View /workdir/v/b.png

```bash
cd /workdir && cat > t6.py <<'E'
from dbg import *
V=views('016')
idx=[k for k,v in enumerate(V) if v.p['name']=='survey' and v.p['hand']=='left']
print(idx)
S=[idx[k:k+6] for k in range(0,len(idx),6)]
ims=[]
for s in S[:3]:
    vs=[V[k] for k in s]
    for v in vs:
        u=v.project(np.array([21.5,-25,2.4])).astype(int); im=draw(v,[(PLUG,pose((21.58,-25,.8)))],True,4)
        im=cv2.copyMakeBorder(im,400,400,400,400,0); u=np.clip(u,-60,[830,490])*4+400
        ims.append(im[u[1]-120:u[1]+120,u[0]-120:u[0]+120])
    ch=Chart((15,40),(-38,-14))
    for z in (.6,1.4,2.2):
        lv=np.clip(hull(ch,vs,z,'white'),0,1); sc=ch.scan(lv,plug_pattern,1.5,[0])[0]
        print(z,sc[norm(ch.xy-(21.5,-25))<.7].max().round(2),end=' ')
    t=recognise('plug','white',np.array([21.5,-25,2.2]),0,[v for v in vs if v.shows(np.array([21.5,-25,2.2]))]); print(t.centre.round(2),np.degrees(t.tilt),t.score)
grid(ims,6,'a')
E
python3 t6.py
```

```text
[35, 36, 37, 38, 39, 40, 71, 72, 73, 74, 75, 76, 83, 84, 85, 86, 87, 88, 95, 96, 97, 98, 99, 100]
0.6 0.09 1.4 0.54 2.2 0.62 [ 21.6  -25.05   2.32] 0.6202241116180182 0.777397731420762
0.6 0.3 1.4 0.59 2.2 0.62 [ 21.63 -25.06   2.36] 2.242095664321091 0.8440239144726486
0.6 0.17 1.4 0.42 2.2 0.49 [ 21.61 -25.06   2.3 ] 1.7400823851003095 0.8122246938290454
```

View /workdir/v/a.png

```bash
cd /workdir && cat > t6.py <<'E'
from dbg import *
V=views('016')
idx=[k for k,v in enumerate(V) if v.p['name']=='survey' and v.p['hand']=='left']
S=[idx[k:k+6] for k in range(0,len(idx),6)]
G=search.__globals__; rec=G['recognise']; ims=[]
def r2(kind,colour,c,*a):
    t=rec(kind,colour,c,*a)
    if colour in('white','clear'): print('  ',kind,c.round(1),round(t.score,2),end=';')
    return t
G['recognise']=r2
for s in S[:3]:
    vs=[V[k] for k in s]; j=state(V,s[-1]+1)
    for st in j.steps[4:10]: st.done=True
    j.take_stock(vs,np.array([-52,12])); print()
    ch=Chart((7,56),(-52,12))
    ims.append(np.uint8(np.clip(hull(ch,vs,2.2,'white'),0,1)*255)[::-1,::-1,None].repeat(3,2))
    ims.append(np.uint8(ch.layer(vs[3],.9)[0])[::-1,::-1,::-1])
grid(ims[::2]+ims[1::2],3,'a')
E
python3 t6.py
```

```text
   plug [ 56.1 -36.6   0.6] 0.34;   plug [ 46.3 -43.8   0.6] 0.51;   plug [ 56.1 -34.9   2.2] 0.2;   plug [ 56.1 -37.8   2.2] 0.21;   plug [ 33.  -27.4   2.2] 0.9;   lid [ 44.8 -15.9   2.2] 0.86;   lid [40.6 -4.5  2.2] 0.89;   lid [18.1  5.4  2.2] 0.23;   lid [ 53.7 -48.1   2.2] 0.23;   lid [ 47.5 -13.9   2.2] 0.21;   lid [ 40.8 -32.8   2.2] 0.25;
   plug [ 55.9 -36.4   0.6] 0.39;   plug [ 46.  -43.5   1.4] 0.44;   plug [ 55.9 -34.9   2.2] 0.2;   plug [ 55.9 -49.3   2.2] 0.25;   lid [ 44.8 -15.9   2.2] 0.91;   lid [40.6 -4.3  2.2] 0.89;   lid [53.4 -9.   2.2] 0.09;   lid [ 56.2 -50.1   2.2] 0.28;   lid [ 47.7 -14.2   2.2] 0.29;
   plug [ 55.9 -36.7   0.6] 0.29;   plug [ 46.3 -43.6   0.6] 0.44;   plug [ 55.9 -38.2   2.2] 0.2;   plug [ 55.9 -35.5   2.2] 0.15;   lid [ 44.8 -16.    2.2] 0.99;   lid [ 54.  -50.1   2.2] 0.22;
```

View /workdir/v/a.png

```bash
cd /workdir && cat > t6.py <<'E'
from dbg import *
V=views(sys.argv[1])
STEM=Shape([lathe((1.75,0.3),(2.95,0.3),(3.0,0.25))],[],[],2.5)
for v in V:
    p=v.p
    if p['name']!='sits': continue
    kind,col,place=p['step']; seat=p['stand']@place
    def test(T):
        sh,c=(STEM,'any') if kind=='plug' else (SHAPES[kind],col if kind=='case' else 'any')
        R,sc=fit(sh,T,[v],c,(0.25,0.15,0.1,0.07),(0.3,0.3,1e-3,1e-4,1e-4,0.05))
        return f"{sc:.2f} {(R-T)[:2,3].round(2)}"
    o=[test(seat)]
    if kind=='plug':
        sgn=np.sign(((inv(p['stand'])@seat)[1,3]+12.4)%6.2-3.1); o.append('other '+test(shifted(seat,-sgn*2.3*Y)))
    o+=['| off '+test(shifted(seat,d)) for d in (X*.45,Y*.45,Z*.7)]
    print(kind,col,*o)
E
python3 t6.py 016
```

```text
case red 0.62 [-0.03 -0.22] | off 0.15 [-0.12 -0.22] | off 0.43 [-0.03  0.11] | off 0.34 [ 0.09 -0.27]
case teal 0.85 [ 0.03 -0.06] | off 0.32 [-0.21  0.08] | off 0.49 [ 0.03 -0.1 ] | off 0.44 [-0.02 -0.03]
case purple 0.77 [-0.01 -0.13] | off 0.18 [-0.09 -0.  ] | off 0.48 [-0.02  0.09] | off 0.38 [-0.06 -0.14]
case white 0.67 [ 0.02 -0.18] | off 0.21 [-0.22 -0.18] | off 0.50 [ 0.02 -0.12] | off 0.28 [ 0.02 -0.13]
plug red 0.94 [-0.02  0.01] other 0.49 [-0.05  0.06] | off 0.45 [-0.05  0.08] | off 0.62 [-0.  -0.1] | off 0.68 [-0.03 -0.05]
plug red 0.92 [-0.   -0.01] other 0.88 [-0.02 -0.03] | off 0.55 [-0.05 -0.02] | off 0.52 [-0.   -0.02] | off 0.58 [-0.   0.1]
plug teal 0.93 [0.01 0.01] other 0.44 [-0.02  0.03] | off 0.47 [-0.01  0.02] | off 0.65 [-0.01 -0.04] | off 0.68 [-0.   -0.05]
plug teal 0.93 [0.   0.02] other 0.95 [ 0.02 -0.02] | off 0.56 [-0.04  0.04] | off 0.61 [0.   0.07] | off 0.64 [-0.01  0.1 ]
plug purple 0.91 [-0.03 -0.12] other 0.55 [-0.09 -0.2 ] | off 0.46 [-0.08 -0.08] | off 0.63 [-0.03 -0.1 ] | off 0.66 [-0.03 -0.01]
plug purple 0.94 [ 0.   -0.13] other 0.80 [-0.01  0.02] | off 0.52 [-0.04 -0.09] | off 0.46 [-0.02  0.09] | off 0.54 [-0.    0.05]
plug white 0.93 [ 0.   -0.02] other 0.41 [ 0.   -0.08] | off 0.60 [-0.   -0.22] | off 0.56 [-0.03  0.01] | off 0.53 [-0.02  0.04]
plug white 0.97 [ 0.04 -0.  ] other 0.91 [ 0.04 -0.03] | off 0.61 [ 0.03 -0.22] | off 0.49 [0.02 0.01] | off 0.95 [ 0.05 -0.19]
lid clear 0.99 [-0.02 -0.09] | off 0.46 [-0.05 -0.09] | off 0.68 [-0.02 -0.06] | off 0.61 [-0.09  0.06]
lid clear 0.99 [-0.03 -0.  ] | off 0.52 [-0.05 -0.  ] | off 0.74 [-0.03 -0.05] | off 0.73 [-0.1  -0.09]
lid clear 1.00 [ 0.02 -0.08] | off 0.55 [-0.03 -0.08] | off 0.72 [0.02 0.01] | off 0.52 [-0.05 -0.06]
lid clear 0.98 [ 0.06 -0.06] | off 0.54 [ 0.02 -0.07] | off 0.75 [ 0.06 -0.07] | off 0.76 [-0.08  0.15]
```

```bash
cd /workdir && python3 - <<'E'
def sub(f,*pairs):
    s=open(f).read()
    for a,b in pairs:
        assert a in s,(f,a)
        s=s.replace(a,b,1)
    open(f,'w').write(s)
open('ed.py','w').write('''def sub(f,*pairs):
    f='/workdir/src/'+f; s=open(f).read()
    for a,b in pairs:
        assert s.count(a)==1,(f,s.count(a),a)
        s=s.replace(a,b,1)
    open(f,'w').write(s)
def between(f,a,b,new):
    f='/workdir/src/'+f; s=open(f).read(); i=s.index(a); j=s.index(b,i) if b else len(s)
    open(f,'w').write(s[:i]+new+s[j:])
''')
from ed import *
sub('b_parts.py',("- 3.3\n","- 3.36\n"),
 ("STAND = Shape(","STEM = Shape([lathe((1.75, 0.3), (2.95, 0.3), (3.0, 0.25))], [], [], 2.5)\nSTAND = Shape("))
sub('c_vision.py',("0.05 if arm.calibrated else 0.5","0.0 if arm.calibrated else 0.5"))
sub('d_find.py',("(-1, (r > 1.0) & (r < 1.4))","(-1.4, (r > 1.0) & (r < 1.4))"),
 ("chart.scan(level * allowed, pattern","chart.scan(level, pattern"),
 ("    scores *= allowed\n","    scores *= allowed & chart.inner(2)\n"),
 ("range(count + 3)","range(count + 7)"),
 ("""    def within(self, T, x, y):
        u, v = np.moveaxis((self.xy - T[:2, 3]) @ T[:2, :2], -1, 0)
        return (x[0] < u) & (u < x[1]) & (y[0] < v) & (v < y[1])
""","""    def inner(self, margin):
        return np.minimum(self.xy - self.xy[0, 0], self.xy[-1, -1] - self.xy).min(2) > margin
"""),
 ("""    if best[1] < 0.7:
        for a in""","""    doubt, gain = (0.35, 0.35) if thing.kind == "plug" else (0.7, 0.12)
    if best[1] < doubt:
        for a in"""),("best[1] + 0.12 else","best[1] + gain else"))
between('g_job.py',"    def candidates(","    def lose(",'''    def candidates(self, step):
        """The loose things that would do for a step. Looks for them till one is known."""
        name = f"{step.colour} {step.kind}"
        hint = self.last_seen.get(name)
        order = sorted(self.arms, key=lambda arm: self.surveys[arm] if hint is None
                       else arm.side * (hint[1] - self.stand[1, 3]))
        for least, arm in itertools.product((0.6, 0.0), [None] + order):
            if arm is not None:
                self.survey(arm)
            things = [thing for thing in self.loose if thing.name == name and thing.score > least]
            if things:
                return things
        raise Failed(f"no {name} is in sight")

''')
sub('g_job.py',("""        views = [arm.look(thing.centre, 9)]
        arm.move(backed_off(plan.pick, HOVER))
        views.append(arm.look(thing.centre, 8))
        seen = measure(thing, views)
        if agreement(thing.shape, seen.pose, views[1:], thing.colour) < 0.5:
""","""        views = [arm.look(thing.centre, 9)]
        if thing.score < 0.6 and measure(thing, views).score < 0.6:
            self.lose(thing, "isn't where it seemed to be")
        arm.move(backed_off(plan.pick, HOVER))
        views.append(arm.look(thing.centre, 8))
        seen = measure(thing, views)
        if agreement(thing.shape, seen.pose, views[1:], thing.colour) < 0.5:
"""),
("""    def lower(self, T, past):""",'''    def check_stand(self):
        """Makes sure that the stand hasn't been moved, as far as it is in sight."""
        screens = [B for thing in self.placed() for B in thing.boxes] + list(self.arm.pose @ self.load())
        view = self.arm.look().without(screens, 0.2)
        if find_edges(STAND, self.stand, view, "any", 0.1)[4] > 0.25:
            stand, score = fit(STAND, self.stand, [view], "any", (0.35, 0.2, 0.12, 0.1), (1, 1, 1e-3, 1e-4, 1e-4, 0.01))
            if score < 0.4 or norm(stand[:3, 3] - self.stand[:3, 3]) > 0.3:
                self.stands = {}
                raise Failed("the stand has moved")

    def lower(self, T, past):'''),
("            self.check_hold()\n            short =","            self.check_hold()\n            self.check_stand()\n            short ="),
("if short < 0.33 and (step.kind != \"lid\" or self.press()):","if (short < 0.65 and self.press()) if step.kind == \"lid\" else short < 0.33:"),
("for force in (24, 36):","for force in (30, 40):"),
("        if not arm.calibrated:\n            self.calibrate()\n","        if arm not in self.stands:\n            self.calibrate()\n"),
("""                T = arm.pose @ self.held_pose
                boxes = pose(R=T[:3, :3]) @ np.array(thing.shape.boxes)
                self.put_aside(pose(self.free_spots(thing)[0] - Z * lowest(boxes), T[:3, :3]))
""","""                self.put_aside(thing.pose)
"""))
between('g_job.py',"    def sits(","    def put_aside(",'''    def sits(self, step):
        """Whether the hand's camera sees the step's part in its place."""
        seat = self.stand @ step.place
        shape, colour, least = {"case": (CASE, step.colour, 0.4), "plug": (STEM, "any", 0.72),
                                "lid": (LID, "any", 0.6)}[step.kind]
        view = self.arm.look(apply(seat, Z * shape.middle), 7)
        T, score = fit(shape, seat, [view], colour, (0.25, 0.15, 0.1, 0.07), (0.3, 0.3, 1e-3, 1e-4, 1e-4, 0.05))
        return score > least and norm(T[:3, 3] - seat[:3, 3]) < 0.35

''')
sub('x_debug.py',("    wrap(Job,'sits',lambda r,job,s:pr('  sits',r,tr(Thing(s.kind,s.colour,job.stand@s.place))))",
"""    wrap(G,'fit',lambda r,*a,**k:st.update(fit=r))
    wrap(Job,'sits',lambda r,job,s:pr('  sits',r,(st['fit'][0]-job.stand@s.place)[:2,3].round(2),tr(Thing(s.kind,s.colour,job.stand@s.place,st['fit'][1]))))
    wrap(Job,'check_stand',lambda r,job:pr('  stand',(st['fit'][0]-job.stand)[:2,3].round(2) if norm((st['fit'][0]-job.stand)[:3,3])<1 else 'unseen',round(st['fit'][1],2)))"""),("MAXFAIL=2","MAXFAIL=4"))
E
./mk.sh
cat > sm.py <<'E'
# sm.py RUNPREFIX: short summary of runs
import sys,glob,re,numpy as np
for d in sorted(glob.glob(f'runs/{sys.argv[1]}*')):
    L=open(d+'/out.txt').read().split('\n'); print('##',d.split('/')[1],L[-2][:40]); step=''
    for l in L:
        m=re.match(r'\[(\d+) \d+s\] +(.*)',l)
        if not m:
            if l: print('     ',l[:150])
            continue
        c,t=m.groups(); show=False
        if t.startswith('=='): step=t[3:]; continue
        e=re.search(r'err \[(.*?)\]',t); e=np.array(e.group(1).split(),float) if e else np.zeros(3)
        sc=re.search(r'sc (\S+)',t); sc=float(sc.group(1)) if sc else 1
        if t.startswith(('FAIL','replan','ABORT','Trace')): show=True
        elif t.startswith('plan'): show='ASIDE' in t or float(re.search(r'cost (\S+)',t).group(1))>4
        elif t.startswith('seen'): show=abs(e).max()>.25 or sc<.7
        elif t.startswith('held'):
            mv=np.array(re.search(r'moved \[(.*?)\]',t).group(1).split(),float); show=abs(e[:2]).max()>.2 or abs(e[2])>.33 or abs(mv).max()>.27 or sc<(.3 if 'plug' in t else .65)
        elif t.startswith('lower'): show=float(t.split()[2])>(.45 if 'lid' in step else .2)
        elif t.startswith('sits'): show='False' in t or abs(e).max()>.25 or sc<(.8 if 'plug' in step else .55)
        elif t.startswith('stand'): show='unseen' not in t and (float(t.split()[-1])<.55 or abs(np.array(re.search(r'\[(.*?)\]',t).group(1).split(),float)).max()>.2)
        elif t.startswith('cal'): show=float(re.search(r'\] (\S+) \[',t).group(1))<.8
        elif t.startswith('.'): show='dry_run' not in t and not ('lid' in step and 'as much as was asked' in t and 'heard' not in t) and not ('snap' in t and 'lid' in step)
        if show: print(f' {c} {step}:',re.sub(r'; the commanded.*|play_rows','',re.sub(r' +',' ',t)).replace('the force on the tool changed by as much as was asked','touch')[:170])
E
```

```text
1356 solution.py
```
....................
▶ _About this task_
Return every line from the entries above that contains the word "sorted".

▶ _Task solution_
        order = sorted(self.arms, key=lambda arm: self.surveys[arm] if hint is None
for d in sorted(glob.glob(f'runs/{sys.argv[1]}*')):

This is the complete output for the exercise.